3. EXTRAIT PRINCIPAL DE LA DÉCISION
Le passage suivant synthétise le cœur du raisonnement juridique sur l'effet extinctif de l'administration provisoire quant aux pouvoirs des organes statutaires :
Extrait principal de la décision : "Sa nomination [en qualité d'administrateur provisoire] a bien entraîné le dessaisissement des organes sociaux jusque-là en place, lesquels n'avaient plus qualité pour engager la fédération et être assignés par les requérants." (Jugement, page 17)
4. POINTS DE DROIT
- 🎯 Effet de l'administration provisoire : La désignation judiciaire d'un administrateur provisoire avec mission de gestion entraîne le dessaisissement automatique des organes sociaux statutaires de la personne morale (association ou société).

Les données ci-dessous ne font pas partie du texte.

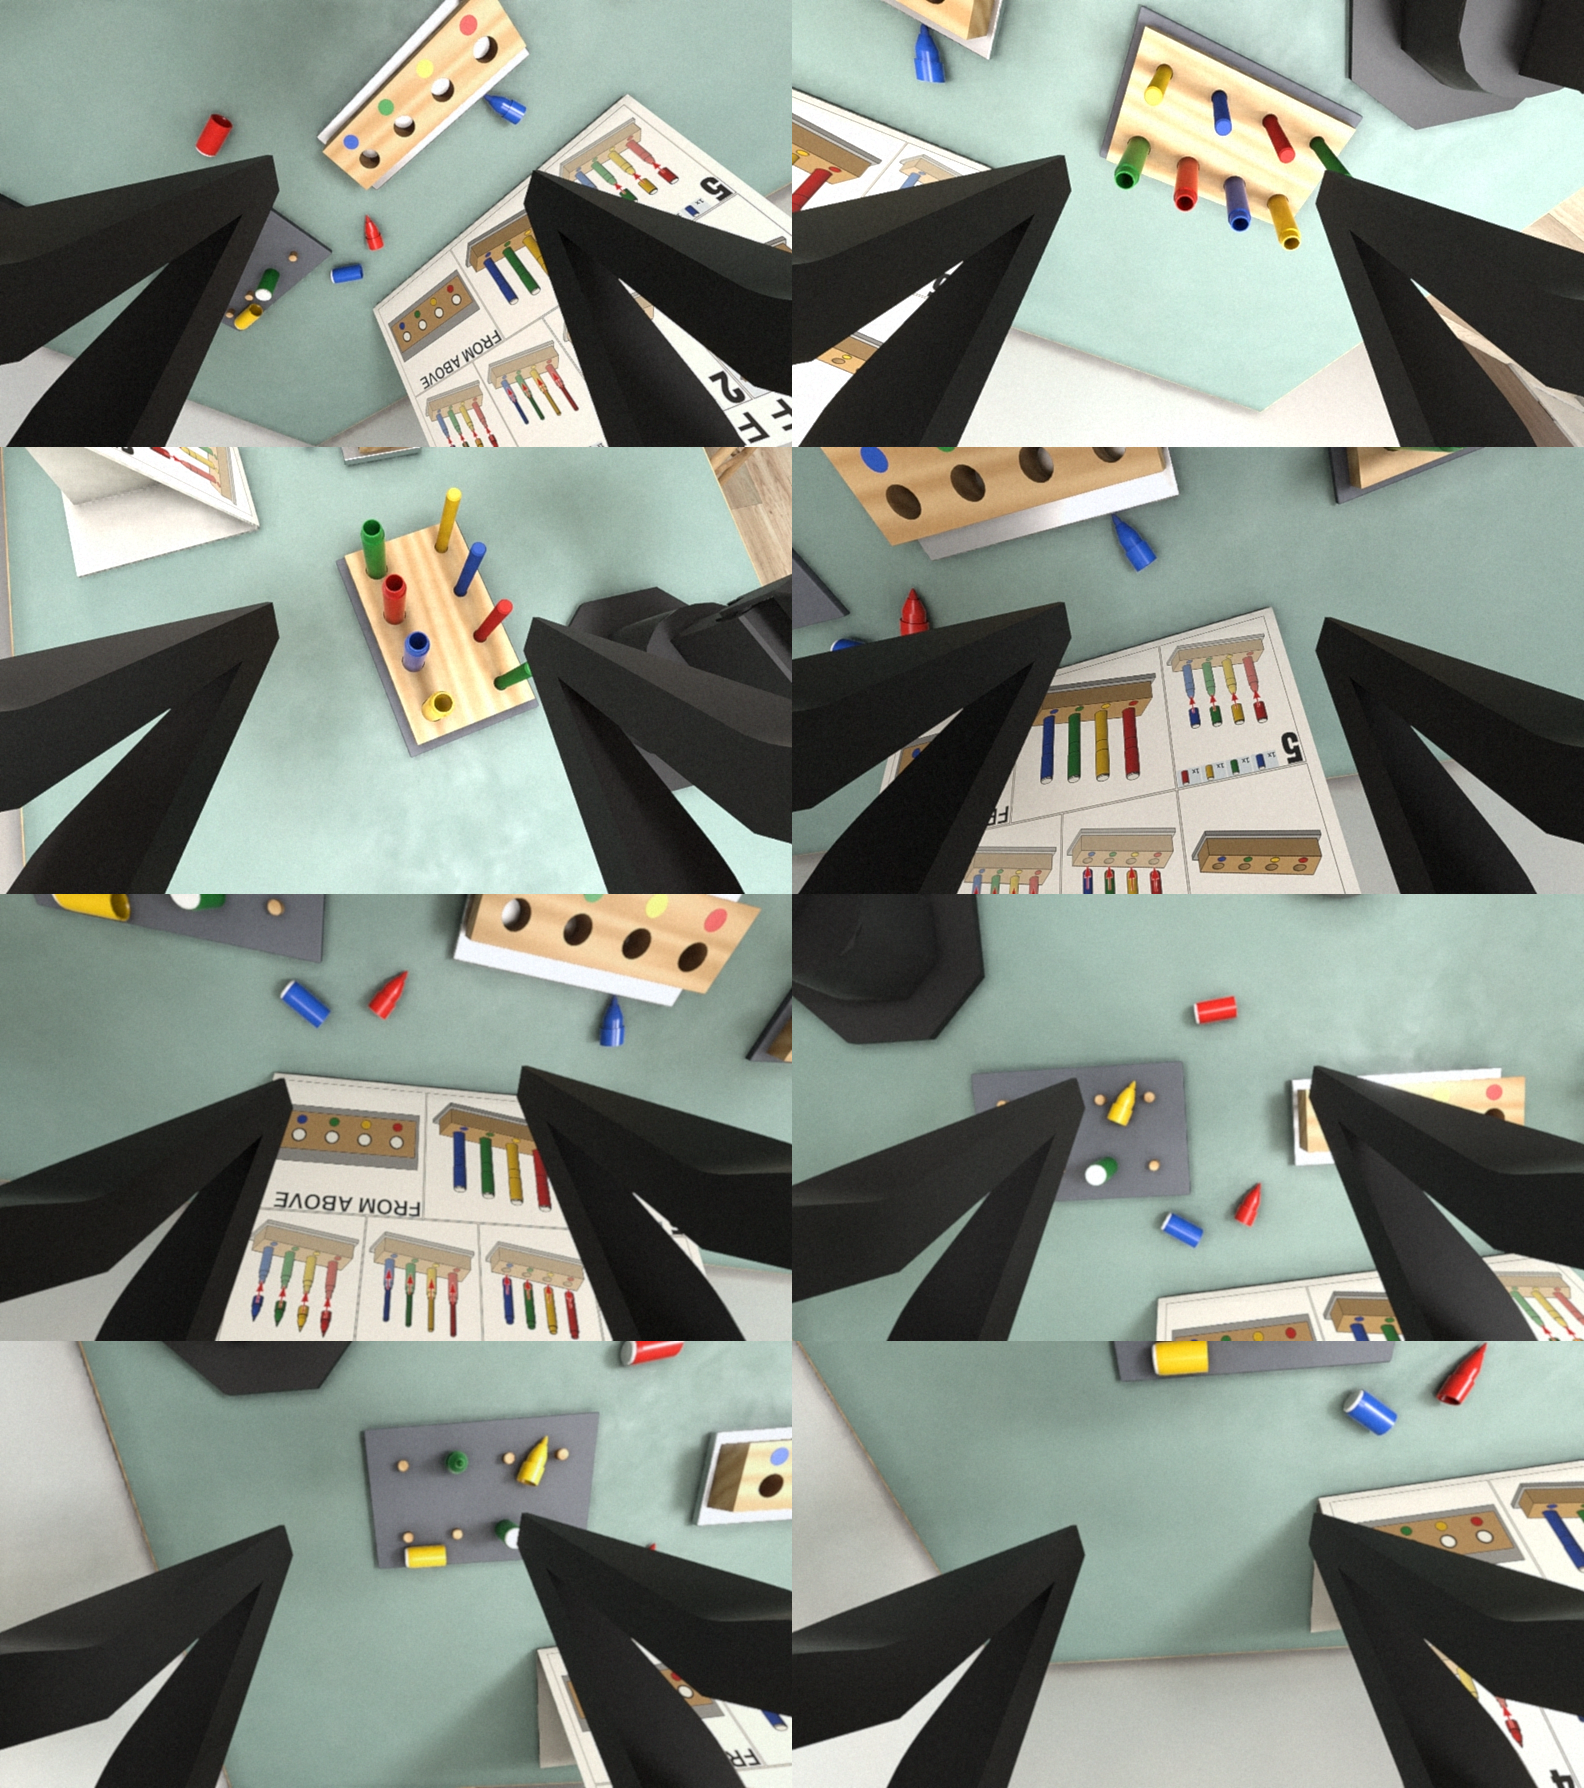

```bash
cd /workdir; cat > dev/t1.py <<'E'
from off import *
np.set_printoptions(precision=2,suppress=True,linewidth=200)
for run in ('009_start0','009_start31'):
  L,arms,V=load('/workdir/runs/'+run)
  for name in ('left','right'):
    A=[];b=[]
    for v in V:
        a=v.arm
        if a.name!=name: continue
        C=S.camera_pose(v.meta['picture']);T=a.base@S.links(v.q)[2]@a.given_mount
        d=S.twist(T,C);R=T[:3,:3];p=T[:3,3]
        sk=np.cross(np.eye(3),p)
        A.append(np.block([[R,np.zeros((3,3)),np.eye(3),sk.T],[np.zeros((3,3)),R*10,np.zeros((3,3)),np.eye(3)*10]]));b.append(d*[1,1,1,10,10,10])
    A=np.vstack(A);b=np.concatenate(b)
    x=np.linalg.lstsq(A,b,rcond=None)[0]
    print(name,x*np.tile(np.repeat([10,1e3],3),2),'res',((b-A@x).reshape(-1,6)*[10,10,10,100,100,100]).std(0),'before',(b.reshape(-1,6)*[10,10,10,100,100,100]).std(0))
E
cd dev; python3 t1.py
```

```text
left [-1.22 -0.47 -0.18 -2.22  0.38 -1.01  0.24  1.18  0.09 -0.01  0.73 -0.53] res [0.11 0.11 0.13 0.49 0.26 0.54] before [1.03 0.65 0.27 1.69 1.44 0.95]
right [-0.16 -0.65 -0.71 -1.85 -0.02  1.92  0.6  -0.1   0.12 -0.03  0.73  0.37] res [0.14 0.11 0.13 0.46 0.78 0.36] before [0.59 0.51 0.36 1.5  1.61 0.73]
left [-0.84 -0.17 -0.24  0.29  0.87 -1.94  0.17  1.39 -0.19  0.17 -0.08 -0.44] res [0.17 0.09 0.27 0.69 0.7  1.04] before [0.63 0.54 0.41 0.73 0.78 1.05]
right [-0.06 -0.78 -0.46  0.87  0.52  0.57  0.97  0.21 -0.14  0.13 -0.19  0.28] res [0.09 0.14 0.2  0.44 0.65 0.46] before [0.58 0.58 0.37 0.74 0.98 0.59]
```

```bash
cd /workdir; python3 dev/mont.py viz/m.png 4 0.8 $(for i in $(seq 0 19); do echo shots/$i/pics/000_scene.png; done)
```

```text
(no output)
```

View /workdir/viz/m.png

- 🔗 Capacité passive : Durant la période d'administration provisoire, l'assignation en justice doit impérativement être délivrée à l'administrateur ès qualités, seul habilité à représenter l'entité. Une assignation délivrée aux "représentants légaux" (organes dessaisis) est nulle.
- 📋 Qualification du vice : Le défaut de pouvoir du destinataire de l'acte constitue une irrégularité de fond au sens de l'article 117 du Code de procédure civile, qui peut être prononcée sans que celui qui l'invoque ait à justifier d'un grief.
- ⚠️ Régularisation (Art. 121 CPC) : La fin de la mission de l'administrateur en cours d'instance ne régularise pas automatiquement la procédure. Il est nécessaire que le représentant légal nouvellement élu soit mis en cause ou intervienne à l'instance pour couvrir la nullité initiale.
Mots clés
Nullité de l'assignation, Vice de fond, Administration provisoire, Dessaisissement, Article 117 CPC, Capacité d'ester, Organes sociaux, Régularisation, Article 121 CPC, Représentation légale.